Alder Valley was formed when National Bus Company (NBC) subsidiaries Aldershot & District Traction (A&D) and Thames Valley Traction (TV) merged on 1 January 1972.

The name Alder Valley was an amalgamation of the former names, but not representing any geographical feature or area. Despite the merger, the company initially maintained two divisions: Reading, covering the former TV area, and Aldershot, covering A&D's area, each of which continued to issue its own timetable booklet. From 1 November 1973 these divisions were renamed North and South. Thames Valley had also managed the South Midland express services between Oxford and London, but these were transferred to City of Oxford Motor Services in 1971. The new company's head office was at the former TV headquarters in Reading, but the Aldershot office was retained as a divisional headquarters, and in 1981 became the head office, allowing the Reading site to be sold for redevelopment.

===Liveries===
The buses began to be painted in dark red and cream, with small Tilling-style Alder Valley fleetnames with gold coloured lettering in early 1972. In keeping with the NBC policy, however, poppy red was soon applied (from December 1972), with a white stripe at waist level (single-deckers) or above the lower windows (double-deckers), along with white double-N logo, bold white fleetnames and light grey wheels. The logo later appeared in red and blue on a round-cornered white rectangular background.

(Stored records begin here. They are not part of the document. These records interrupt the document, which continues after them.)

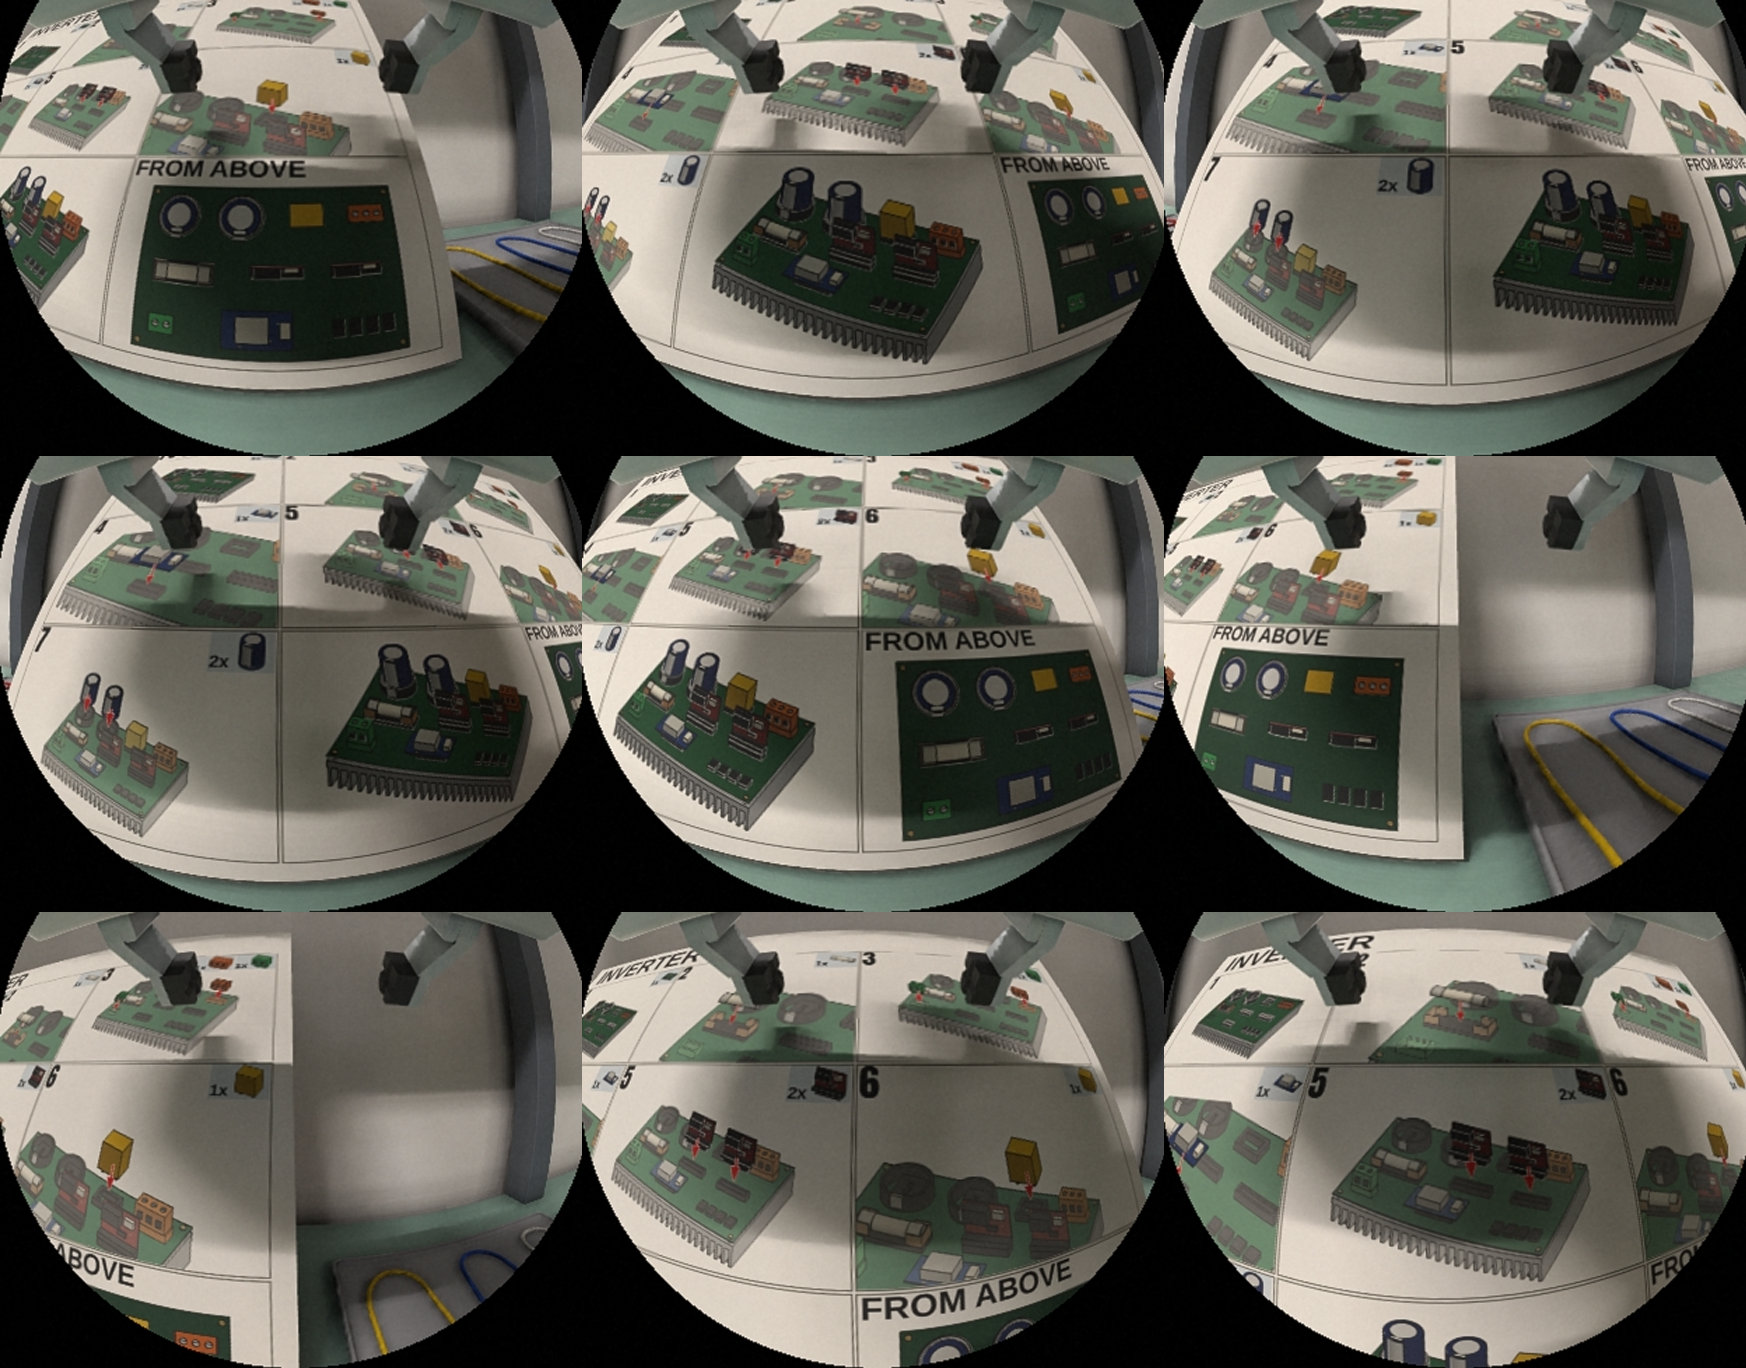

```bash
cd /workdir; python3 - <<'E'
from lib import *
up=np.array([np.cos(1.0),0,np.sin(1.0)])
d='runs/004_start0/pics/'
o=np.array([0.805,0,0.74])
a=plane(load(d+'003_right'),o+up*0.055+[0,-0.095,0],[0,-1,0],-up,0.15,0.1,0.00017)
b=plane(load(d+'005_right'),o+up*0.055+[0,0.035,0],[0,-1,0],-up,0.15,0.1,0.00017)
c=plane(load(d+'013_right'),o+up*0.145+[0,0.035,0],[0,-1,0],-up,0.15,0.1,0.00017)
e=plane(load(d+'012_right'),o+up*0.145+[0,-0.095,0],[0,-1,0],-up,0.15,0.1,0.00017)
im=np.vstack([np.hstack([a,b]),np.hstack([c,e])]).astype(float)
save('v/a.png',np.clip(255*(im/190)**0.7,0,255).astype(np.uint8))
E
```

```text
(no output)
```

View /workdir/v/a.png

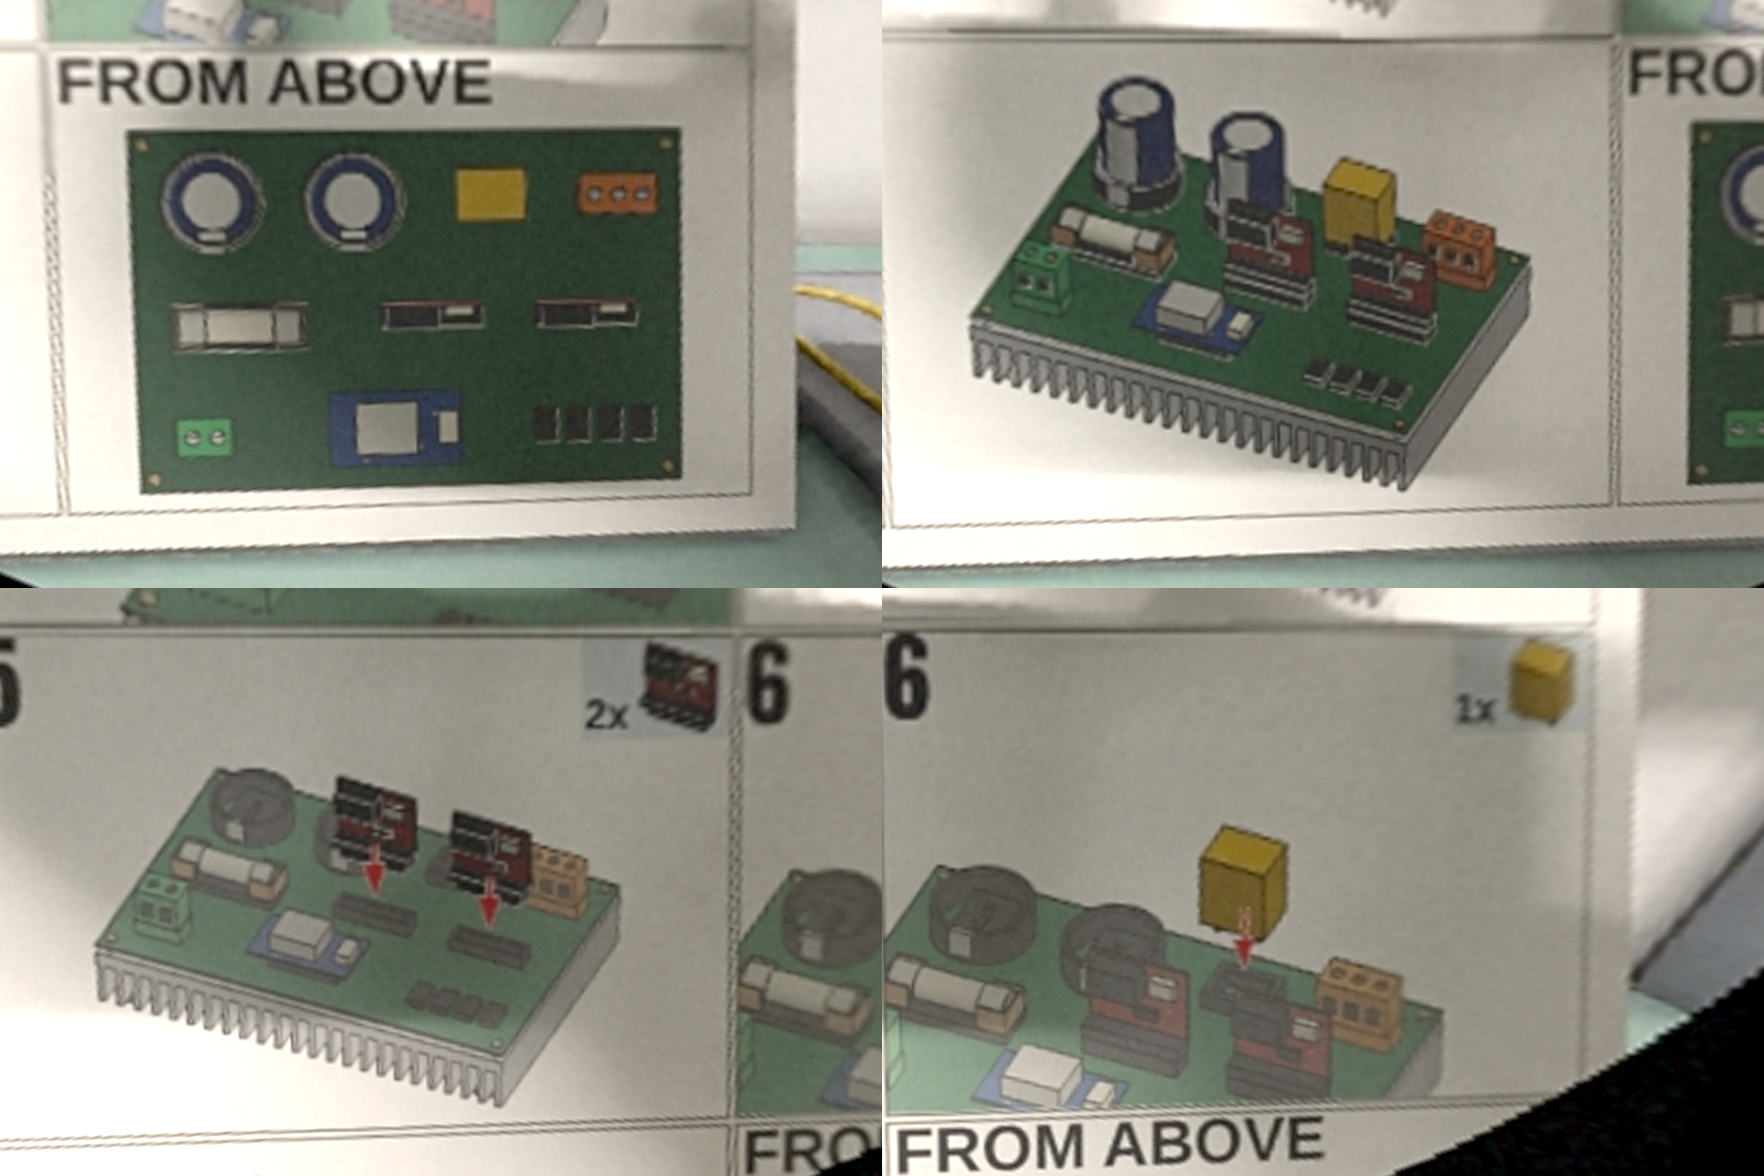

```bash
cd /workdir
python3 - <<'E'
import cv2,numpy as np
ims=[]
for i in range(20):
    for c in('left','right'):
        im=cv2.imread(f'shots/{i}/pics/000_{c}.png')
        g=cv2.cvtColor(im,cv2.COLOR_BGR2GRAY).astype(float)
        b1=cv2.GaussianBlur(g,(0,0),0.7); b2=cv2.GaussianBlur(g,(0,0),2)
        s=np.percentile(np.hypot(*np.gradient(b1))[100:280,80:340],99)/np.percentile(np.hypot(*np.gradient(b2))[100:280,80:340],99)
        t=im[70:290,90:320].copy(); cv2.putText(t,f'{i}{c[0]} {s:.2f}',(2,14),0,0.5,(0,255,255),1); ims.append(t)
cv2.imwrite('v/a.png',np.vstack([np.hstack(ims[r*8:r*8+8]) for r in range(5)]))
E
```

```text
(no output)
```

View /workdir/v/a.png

In the early days of the NBC livery, cream coloured NBC-style fleetnames and logos were applied to those vehicles which retained A&D two-tone green/cream or the early red/cream liveries. Alder Valley coaches were painted white all over with the red and blue "NATIONAL" fleetname and logo, with the Alder Valley fleetname less-prominently. "Dual-purpose" vehicles (i.e. bus-bodied vehicles fitted with coach seats and used mainly on long-distance stage-carriage services but also on express services, private hire, excursions and local stage-carriage services) were painted poppy red below waist level and white above, with red fleetnames and logos.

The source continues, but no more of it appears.